Despite installing intruder alarms in his home at the time, police have claimed “no information or intelligence” was given to the investigating officer that Abraham was at risk at the time. A police spokesman said: “Witness care and protecting evidence were taken extremely seriously and any threat to those was acted upon when information came to light.”
Det Ch Insp Noel McHugh from the murder squad said there is no evidence to suggest his death is linked to him giving evidence at the rape trial. He added: “As with any murder case, much sensitive work goes on behind the scenes and we cannot always be open with the public or a victim’s friends and family about some aspects we are looking into.
“However, I would like to reassure them that we do continue to work very hard on this case and we are committed to bringing Abraham’s murderer to justice.
“I completely understand if people are worried for their safety but please make that call to police and let us assess your information - often it can help us build a picture and doesn’t mean you’ll end up giving evidence in court.

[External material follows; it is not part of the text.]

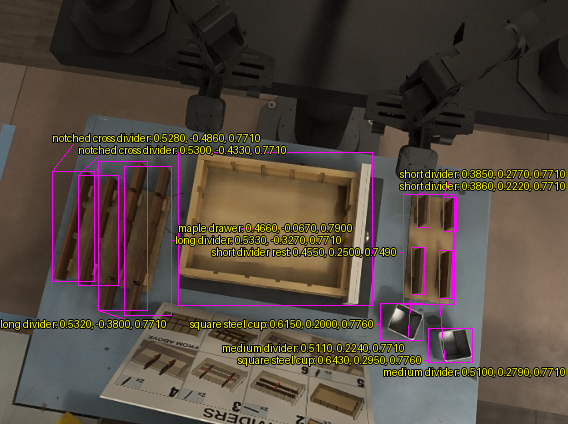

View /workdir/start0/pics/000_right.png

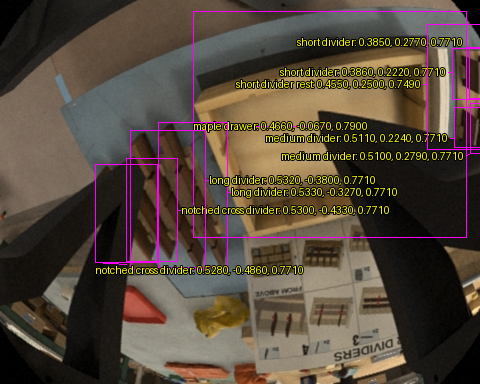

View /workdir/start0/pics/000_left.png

And if you do, we can take steps to support and protect you if there are genuine concerns and risks to your safety.”
A spokesperson for the council said: “We always give absolute priority to families in urgent need of rehousing for safety reasons, and have agreements in place to move families outside of Hackney where they are suffering threats or harassment.
“Mr Badru’s family were initially rehoused after he had acted as a witness in a court case. They were then recognised as needing a move further away from the area and had the opportunity for a direct move to an area in which they felt safe, both before Mr Badru left Hackney in 2012 and upon his return to the borough in 2016. On each occasion the family decided not to take up the offers made.
“We were very sorry to hear of Mr Badru’s tragic death earlier this year and are now working closely with Mrs Badru to look into the difficulties she has faced since her son passed away and offer any support we can. The senior leadership of the council is taking an active interest in resolving Mrs Badru’s housing situation.”